Пнин медленно шел под безмолвными соснами. Небо умирало. Он не верил в самодержавного Бога. Он верил, смутно, в демократию призраков. Души умерших, вероятно, создают комитеты, которые на своих нескончаемых заседаниях решают судьбы живых.

Комары становились докучливы. Пора пить чай. Пора сыграть в шахматы с Шато. Странный приступ миновал, снова можно было дышать. На дальней вершине холма, на том самом месте, где несколькими часами раньше стоял мольберт Граминеева, два черных силуэта видны были на фоне дотлевающе-красного неба. Они стояли совсем близко, обратившись лицом друг к другу. С дороги Пнину было трудно сказать, дочка ли это Порошина со своим кавалером, или Нина Болотова с юным Порошиным, или просто символическая пара, набросанная искусной и легкой рукой на последней странице его угасающего дня.

ГЛАВА 6

1

Начался осенний семестр 1954 года. Снова на мраморной шейке простецкой Венеры в вестибюле Гуманитарных наук появилось киноварное пятнышко губной помады, невзаправдашный след поцелуя. Снова "Уэйндельские известия" обсуждали проблему автостоянок. Снова на полях библиотечных книг серьезные первокурсники писали столь полезные глоссы, как "Описание природы" или "Ирония"; а в изящном изданье стихов Малларме некий особо одаренный школяр уже успел фиолетовыми чернилами подчеркнуть это трудное слово "oiseaux" и над ним нацарапать — "птицы". Вновь порывы осеннего сильного ветра залепляли опавшими листьями стенку зарешеченной галереи, ведущей из здания Гуманитарных наук во Фриз-Холл. И снова спокойными вечерами огромные янтарно-смуглые бабочки-данаиды хлопали крыльями над асфальтом и над лужайками в неторопливом своем перелете на юг, и не до конца втянутые их задние лапки довольно низко свисали под крапчатым тельцем.
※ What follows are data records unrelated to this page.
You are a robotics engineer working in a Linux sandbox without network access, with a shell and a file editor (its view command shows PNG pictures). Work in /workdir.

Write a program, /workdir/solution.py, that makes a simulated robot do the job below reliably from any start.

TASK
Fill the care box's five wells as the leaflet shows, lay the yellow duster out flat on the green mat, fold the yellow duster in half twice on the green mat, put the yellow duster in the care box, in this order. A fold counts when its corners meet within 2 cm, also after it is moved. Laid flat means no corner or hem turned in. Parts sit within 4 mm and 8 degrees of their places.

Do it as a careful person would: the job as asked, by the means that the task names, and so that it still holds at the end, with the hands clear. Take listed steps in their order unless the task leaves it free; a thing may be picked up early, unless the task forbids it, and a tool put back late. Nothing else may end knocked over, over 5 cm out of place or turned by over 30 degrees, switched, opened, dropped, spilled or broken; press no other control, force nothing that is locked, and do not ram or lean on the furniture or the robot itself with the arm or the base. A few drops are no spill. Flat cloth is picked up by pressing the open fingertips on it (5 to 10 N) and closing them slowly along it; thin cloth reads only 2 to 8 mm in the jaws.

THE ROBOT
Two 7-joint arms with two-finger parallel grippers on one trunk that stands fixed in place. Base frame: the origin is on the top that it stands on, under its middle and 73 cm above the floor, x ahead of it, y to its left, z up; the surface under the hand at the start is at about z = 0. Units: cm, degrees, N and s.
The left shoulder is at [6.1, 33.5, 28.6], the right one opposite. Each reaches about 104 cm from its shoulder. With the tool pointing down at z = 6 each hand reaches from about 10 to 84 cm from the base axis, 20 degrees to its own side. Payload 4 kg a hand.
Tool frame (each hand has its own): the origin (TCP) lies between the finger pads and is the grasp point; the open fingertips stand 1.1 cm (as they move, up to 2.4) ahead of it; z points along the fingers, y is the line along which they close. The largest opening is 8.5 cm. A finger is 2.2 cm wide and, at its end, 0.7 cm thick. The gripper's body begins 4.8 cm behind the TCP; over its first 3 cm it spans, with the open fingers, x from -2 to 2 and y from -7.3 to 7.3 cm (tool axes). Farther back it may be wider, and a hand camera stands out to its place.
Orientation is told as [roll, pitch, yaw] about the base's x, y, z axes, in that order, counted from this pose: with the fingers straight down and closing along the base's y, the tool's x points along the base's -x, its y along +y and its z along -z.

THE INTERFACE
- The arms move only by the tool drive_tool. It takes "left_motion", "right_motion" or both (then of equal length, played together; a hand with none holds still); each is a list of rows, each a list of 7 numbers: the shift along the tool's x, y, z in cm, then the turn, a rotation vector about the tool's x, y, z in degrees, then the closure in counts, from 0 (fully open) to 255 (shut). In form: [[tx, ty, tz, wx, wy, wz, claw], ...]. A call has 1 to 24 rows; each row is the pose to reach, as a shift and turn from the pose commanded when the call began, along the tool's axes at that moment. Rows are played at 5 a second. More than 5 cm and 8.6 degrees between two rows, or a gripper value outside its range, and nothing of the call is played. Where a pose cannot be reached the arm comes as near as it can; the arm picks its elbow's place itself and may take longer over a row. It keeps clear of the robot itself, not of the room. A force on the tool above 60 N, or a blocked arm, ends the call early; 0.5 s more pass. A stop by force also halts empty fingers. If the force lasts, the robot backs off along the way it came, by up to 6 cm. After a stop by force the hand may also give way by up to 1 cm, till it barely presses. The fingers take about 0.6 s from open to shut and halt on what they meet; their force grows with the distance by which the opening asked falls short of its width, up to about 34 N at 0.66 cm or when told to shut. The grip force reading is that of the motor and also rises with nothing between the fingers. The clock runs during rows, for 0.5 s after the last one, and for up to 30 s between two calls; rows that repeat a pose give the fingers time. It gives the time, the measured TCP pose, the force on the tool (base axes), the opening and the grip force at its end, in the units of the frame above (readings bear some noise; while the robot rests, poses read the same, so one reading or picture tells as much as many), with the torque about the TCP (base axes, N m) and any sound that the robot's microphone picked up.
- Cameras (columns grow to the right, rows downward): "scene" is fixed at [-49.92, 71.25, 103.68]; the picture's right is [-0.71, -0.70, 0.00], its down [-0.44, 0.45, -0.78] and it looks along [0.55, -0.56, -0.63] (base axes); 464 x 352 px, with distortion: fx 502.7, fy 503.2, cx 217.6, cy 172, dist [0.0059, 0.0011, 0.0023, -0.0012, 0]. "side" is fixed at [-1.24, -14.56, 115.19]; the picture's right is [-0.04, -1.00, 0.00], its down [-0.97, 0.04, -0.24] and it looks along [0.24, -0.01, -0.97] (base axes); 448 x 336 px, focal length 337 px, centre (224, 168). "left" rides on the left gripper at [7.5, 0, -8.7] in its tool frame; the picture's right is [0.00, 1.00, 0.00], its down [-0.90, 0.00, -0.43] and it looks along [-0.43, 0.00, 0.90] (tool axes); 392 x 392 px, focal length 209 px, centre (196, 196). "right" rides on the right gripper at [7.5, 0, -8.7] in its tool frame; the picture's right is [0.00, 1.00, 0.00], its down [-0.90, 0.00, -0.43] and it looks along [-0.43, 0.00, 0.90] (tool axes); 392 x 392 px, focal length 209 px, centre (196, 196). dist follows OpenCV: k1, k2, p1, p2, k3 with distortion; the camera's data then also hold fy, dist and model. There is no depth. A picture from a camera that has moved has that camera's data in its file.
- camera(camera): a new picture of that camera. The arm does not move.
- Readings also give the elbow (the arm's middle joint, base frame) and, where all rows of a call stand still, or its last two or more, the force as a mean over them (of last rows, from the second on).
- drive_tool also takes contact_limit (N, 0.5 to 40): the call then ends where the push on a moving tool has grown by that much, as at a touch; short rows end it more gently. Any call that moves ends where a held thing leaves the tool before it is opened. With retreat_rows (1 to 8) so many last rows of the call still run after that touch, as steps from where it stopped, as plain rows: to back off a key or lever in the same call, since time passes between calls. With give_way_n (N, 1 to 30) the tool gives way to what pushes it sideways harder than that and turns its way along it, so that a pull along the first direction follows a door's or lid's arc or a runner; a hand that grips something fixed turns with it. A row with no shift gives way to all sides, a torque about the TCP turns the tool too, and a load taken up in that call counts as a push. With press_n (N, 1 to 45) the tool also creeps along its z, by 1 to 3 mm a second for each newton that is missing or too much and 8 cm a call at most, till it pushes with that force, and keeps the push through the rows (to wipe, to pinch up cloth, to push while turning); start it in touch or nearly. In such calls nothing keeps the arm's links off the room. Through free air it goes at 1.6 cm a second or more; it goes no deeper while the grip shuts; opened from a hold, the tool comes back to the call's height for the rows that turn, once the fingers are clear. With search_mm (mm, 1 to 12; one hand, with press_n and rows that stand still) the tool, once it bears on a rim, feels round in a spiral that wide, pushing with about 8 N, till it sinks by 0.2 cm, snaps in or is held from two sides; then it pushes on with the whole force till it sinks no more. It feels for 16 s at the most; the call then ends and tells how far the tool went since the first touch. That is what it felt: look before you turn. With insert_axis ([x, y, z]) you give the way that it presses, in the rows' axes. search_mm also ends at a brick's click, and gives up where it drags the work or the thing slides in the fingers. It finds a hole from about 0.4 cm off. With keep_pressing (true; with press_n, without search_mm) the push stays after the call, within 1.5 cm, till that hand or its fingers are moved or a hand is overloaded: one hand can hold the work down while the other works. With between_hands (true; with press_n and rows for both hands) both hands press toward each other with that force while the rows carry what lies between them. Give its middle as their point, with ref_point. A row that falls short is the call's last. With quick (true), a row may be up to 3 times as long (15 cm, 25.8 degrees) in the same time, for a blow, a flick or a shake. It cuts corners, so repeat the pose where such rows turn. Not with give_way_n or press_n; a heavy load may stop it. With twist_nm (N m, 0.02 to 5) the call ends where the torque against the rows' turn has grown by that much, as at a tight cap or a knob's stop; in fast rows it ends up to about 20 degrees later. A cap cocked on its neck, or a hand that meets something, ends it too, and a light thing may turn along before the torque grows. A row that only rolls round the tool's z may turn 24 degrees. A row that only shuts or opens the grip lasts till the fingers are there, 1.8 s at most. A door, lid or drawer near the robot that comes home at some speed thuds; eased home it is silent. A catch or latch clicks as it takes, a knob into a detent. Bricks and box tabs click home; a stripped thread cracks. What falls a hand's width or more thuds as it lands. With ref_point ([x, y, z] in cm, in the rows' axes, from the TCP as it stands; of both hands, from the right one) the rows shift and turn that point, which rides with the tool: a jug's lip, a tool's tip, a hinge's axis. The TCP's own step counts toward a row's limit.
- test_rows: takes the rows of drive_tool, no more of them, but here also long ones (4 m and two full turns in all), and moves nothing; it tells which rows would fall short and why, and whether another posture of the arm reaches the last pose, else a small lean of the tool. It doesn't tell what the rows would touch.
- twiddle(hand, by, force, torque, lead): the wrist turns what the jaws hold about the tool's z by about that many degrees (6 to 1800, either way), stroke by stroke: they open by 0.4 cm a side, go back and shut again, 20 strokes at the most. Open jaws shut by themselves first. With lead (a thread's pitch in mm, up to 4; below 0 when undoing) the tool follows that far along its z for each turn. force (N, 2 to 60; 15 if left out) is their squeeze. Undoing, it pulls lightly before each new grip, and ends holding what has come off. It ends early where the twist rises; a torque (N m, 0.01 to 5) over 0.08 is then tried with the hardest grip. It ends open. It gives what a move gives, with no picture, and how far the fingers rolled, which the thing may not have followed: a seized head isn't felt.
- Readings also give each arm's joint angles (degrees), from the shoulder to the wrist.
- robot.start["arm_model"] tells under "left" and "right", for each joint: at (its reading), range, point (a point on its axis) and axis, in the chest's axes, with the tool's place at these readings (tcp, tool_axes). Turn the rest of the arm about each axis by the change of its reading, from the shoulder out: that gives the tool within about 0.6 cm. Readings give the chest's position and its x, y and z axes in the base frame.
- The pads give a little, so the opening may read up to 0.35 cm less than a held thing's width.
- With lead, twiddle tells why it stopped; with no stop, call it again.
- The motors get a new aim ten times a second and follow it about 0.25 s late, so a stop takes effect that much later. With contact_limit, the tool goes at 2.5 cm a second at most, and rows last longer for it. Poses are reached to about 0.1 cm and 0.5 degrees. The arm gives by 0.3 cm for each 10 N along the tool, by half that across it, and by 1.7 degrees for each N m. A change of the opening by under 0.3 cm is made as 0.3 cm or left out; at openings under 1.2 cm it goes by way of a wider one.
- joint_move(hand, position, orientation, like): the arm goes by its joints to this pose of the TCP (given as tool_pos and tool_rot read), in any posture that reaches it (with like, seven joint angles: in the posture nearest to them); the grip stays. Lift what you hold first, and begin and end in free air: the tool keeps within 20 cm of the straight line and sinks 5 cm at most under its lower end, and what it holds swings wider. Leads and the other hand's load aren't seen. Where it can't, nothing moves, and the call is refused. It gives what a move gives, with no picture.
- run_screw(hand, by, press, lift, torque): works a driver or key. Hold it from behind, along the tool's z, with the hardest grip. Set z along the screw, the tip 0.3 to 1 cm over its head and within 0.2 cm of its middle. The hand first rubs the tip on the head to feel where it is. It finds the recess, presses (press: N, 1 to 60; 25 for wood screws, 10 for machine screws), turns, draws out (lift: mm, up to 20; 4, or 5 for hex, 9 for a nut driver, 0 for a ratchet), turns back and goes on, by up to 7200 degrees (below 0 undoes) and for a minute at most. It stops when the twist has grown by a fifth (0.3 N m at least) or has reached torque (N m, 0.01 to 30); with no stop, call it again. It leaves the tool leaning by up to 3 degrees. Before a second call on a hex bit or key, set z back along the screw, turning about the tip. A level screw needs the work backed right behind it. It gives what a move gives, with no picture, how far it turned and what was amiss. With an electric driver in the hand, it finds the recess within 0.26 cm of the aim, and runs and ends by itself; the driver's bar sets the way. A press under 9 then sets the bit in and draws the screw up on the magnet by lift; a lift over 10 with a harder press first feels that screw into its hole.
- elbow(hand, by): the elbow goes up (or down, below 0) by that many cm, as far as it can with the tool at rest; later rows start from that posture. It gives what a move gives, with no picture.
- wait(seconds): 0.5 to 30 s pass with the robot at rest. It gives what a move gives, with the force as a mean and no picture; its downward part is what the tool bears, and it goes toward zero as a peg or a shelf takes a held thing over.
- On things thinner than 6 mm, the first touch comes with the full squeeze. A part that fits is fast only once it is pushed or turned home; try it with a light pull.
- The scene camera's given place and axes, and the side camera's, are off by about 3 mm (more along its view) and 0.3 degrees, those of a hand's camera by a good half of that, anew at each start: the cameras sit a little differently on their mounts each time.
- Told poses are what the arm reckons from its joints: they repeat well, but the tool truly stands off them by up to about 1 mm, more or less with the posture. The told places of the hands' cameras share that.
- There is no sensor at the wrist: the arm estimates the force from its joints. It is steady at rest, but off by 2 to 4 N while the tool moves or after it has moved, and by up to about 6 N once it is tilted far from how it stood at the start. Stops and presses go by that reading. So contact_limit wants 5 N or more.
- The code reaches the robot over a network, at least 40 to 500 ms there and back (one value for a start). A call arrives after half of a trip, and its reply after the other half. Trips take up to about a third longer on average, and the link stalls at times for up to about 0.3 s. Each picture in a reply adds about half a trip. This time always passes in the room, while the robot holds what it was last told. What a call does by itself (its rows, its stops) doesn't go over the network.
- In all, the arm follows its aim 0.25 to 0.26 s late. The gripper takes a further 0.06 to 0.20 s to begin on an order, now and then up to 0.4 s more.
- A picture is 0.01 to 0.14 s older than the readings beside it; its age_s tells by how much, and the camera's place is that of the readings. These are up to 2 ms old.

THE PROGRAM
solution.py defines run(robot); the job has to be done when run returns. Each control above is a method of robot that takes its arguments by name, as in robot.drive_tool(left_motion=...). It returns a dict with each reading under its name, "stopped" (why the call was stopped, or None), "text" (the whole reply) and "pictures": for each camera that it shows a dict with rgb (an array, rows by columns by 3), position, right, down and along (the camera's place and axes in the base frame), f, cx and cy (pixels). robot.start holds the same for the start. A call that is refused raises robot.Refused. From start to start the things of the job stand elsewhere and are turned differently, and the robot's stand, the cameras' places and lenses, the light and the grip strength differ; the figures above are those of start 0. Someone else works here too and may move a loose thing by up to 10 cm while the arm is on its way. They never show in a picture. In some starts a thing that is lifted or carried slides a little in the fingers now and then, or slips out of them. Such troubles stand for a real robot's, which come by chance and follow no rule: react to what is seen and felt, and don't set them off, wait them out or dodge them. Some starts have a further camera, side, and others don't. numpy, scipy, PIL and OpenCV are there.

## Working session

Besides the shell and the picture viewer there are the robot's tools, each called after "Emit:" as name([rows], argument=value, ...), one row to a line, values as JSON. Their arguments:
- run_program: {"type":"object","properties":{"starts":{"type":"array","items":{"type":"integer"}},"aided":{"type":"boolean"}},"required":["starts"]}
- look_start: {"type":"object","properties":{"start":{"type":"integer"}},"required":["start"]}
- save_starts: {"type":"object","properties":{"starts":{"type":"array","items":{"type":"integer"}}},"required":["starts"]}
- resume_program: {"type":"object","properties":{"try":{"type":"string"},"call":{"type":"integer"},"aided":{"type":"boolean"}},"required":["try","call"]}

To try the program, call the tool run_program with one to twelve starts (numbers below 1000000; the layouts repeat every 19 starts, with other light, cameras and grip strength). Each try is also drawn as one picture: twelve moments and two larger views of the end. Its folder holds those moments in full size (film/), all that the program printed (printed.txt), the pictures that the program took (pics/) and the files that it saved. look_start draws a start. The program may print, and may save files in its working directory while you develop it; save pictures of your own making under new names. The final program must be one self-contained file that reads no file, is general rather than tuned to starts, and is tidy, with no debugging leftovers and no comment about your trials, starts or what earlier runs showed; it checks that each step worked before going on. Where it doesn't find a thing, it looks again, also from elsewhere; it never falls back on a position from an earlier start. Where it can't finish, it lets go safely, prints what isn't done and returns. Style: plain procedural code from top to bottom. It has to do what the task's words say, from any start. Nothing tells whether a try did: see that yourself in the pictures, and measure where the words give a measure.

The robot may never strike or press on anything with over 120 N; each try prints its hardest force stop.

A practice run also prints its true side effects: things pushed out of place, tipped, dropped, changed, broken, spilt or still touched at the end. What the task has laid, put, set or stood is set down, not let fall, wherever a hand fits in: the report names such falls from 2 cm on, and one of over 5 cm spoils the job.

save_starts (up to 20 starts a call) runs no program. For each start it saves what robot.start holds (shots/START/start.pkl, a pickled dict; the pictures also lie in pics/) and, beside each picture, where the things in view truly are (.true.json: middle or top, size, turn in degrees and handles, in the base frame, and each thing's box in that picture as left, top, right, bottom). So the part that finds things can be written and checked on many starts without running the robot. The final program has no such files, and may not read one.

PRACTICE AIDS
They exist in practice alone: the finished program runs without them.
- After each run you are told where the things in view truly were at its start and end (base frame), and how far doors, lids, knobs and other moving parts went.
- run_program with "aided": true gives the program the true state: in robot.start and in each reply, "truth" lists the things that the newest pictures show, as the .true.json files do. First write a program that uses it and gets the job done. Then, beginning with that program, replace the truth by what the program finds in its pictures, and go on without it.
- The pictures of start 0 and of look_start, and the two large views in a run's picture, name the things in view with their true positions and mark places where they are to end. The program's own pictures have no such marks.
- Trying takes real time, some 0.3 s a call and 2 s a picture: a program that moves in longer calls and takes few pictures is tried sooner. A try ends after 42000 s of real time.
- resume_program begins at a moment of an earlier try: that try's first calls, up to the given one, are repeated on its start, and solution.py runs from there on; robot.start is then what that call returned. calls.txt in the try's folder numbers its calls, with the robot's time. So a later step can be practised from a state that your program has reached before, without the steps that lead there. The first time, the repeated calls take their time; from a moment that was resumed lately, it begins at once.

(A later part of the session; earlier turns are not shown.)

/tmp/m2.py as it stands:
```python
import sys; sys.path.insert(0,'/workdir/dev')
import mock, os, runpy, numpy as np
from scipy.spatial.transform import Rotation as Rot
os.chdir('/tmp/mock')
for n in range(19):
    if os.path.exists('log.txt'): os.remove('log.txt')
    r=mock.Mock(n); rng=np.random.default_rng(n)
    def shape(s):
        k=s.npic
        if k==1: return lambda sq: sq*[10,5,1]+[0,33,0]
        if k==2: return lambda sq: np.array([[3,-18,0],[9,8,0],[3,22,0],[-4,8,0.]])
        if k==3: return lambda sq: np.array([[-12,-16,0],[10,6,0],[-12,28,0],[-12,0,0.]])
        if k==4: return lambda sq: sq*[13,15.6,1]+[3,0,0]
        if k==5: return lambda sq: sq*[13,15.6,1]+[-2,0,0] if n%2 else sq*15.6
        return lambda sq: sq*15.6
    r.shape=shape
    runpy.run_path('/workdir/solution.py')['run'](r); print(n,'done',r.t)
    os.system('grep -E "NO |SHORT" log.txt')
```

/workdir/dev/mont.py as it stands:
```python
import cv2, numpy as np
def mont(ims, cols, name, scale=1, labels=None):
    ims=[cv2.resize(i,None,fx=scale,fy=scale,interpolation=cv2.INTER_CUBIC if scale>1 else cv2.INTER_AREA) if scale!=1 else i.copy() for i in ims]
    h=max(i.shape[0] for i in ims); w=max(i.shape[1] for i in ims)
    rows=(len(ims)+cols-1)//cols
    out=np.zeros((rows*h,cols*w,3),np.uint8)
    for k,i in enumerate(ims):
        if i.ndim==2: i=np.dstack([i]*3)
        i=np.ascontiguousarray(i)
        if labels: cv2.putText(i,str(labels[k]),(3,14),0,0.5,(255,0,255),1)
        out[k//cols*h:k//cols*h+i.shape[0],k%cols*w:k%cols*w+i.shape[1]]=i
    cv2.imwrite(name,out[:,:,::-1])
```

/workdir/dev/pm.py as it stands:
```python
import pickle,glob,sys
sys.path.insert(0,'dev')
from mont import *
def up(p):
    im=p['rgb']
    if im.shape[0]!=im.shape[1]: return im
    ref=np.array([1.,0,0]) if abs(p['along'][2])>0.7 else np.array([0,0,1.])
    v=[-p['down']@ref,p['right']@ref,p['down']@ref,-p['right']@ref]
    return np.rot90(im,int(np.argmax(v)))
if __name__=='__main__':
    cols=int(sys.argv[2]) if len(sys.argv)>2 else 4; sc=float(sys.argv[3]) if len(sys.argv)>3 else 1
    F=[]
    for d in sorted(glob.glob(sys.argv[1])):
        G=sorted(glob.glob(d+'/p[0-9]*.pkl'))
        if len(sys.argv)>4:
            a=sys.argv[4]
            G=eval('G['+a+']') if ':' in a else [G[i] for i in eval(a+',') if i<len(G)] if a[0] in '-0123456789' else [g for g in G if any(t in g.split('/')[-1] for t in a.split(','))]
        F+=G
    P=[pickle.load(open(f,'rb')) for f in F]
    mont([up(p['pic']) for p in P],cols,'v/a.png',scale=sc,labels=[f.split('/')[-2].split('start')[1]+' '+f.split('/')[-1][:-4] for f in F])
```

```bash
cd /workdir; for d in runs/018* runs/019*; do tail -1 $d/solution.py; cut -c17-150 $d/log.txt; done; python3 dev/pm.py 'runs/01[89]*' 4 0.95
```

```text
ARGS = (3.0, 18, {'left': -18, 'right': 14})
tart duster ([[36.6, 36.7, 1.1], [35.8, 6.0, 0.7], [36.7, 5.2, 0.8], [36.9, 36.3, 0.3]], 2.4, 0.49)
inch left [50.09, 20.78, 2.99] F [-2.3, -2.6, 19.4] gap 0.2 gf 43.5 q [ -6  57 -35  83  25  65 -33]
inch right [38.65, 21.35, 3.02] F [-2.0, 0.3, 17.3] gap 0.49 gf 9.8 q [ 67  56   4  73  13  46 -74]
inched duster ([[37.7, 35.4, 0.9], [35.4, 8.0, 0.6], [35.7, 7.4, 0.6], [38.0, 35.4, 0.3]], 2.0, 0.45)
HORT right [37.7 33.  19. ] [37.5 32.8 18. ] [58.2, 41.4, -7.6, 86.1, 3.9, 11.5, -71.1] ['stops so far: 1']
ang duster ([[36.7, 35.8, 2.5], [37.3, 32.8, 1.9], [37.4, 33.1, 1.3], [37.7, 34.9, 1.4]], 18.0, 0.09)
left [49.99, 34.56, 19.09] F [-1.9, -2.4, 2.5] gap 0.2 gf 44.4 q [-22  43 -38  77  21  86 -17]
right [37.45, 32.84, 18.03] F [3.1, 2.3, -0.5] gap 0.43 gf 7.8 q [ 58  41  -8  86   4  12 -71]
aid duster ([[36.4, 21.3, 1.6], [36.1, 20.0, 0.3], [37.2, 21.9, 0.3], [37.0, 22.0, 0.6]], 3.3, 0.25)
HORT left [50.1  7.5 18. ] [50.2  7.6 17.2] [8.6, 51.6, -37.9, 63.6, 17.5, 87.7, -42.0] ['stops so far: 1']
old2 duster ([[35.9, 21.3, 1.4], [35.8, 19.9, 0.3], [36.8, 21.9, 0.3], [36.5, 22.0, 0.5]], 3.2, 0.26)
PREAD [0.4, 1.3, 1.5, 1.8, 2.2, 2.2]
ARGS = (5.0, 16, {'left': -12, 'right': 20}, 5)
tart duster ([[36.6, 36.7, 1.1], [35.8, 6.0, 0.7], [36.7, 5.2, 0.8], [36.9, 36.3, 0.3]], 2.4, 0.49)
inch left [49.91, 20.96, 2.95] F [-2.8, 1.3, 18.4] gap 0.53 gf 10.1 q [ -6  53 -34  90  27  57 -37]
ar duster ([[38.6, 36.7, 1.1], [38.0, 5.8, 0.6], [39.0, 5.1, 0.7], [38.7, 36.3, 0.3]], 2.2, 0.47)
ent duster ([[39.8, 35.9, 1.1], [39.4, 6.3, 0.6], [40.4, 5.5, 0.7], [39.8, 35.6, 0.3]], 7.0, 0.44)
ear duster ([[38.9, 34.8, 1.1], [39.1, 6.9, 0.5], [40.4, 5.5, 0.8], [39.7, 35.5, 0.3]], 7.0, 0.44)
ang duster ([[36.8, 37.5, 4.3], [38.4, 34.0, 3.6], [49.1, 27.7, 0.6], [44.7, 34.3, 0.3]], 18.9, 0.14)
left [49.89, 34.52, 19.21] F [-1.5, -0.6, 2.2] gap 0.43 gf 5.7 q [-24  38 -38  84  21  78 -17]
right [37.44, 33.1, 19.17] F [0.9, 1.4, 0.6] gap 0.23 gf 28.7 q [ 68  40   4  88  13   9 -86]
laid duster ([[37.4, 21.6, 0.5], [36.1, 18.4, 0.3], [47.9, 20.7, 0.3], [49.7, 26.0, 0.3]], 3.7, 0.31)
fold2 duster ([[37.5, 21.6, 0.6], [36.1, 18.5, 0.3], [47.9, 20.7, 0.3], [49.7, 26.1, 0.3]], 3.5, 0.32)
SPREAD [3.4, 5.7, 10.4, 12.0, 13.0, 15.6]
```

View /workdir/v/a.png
А все ж университет еще скрипел понемногу. Усердные аспиранты, уже имевшие беременных жен, еще писали свои магистерские диссертации о Достоевском и Симоне де Бовуар{80}. Литературное отделение продолжало еще трудиться вовсю в убеждении, что Стендаль, Голсуорси, Драйзер и Манн великие писатели{81}. Словесные гибкие штампы вроде "конфликт" или "стиль" были все еще в моде. Как всегда, бесплодные наставники плодоносно дерзали "творить", обозревая книги своих более плодовитых коллег, и, как всегда, целый выводок университетских счастливчиков уже вкушал или только еще собирался вкусить радости, приносимые всяческими наградами этого года. Так, до смешного скромная субсидия предоставляла расторопной чете Старров — Кристоферу Старру, человеку с лицом младенца, и его инфантильной супруге Луизе — с отделения изящных искусств совершенно уникальную возможность произвести запись послевоенных народных песен в Восточной Германии, разрешение на въезд в которую этим непостижимым молодым людям удалось как-то добыть. Тристрам У. Томас (для друзей просто "Том"), профессор антропологии, получил десять тысяч долларов от Мандевильского фонда для изучения привычек питания у кубинских рыбаков и пальмолазов-высотников. Другое щедрое учреждение пришло на помощь доктору Бодо фон Фальтернфельсу в его работе над завершением "библиографии как опубликованных, так и существующих в рукописи произведений последних лет, посвященных влиянию учеников Ницще на Современную Мысль". И наконец, последним по порядку, но не по своей важности, было присуждение особо щедрой субсидии, позволяющей известному уэйндельскому психиатру, доктору Рудольфу Аура испробовать на десяти тысячах младших школьников так называемый Чернильничный тест, при котором ребенку предлагают опустить указательный пальчик в чашечки с разноцветными жидкостями, а потом подвергают точному измерению пропорциональное соотношение между общей длиной пальца и смоченной его частью, что находит отражение в разнообразных увлекательных диаграммах.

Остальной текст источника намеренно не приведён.